I prefer sepia background for reader mode and ebooks. Night themes always for text editors.
It also matters a lot on when the room is brightly lit or not.
It's really jarring when spending hours inside these apps and jump to a file browser or web browser and get blasted with light.
It does not come up that way for me. I'm on OSX with appearance set to dark. (Firefox 77.0.1)
Is there something I'm doing wrong? YC is a light theme too.
Outside on the balcony? Xterm/vim with white background. 11pm in the livingroom? Xterm/vim with dark background.
I usually have a browser open when I'm coding, so being able to invert the colours is useful for me. If dark mode isn't dark enough, I wrote a Qt script to overlay 50% black overtop of all screens. Does anyone do this to preserve battery life?
I grew with Hercules Monochrome monitors (green on black), and that's always been a comfortable color scheme for me.
In my Turbo Pascal days, I began to have an affinity for white text over blue backgrounds.
I believe it was during the days of Windows 3.0 (1990) was when white backgrounds became the norm, and we've been stuck with that for over 3 decades. Not even the early X Windows programs had white backgrounds -- Mosaic and Netscape had grey backgrounds and muted chrome.
I think dark backgrounds evoke nostalgia (at least among some of us).

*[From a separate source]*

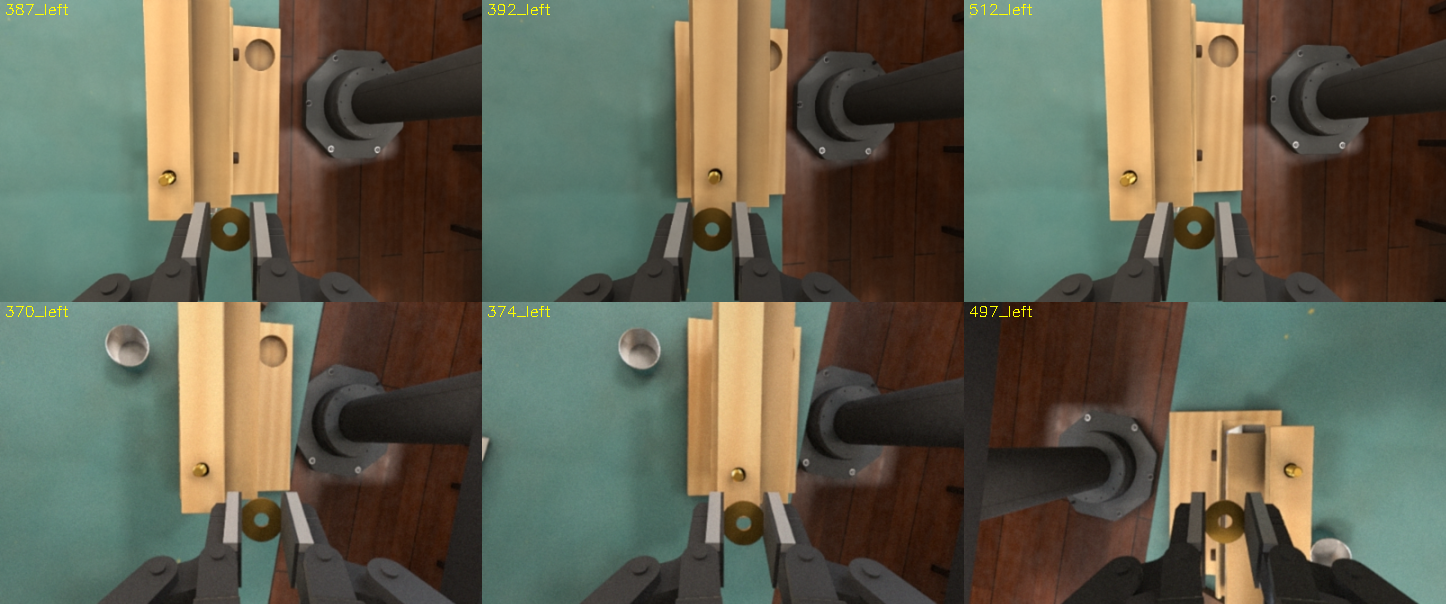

I'm still running black text on light grey as my primary colour scheme for text editing since AmigaDOS 2.0 in the 90s. Seriously.
I've found that when reading articles or text I like dark text on a white background. So news apps are kept in light mode.
For development i like that darker themes allows me to see the syntax highlighting better. Plus my partner loves the "rainbow text" and knows when I'm working "matrix time" :)
I love this. My wife calls it "the black screens"
Same, but a problem nowadays is that if you have your OS in dark mode, some site designers detect this and serve you up dark CSS :-(
Really frustrating.
If I set my city manually then it works.
https://justgetflux.com/
Let's say you users draw diagrams with SVG and the background defaults to white. You make a dark mode. You can't easily fix the SVG. You can't just set the background to black. The SVG's dark colors won't be readable. You can't just set the dark colors to light colors as you have no idea what the diagram is trying to show. The best you can do is set all images to have a white background so any image with transparency is shown in the default but then you end up with large white rectangles on an otherwise dark page which is jarring.
I actually mostly like dark mode. My editors have used dark colors since the 80s. My terminal has been set to a dark color for as long as I can remember on any OS. But, maybe because of bad color choices, I can't focus on stackoverflow's dark mode at all. Maybe it's the blue on dark gray they picked. I don't know what it is but I can't read it.